L'auteur de ce livre a fait l'année dernière une entrée foudroyante dans la littérature, avec Le Roi dort, dont on n'a pas oublié l'énorme retentissement. Dans les récits qu'il nous donne cette fois, il nous montre un certain nombre de pauvres bougres, des naufragés, des écrasés, des rafalés des deux sexes, pour employer un vieux mot du langage des matelots, qu'il voudrait ressusciter.
Persuadé que la principale qualité du romancier est la sympathie pour ses personnages, il se penche avec une compassion profonde sur ces pitoyables.

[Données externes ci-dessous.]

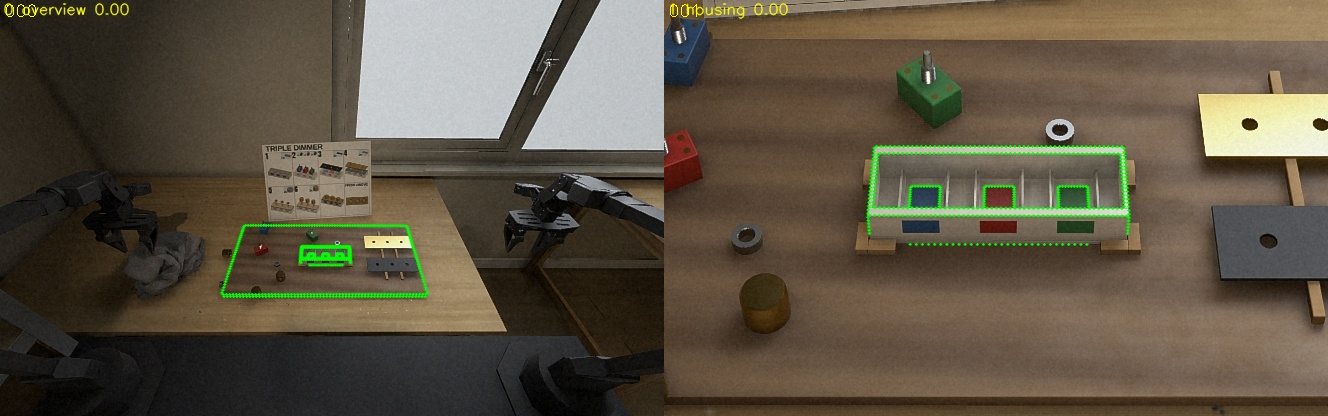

Ses héros et ses héroïnes sont donc des victimes (sauf un ou deux cas où il s'amuse à les désigner ainsi par antiphrase). Victimes de cette obsession du salut, qui est le tout des âmes frustes du Moyen Âge, rabbi Moïse de Villemaur et le grand abbé blanc dom Gobert, amant de Resplendine, la petite vierge juive. - Victimes de leurs scrupules, le brave archéologue Eugène Philippot, modèle de probité intellectuelle et morale, qui fut bafoué par un incube déguisé en politicien franc-maçon ; ou le saint prêtre fils de la momie du Clos-Poulet. – Victime de l'art, Antoinette Véron, épouse indigne du professeur le plus cocu des deux Bourgognes. – Victime de sa vanité d'enfant vicieuse, Angélique Bézu, dite Notre-Dame-de-Valembec. – Victimes de l'égoïsme et de la fatuité mâles, Bribri, fille de Toulon, la touchante Janine, morte de n'avoir pas su l'orthographe, et Mireille Roux, la femme de l'Utraquiste. – Victimes de la cupidité, Gisèle Boucheron et M. le Proviseur. – Victimes de la passion de la propriété, le montagnard Perbost de «l'Herbe aux vipères», et Léon Macquin, dans son petit jardin de Bel Respiro. – Victimes de la crise économique qui est en train d'enfanter dans la douleur un monde nouveau, Denise Florimond, «la Noyée», et Madame Malherbe, la femme de l'horloger de la rue de la Cathédrale, qui ne jouait pas que du violoncelle auprès d'un vieux dégoûtant.
On retrouve dans ces beaux récits cet accent humain et ce mélange de poésie et de réalisme, de familiarité et de grandeur, qui ont fait le succès du premier livre de Charles Braibant.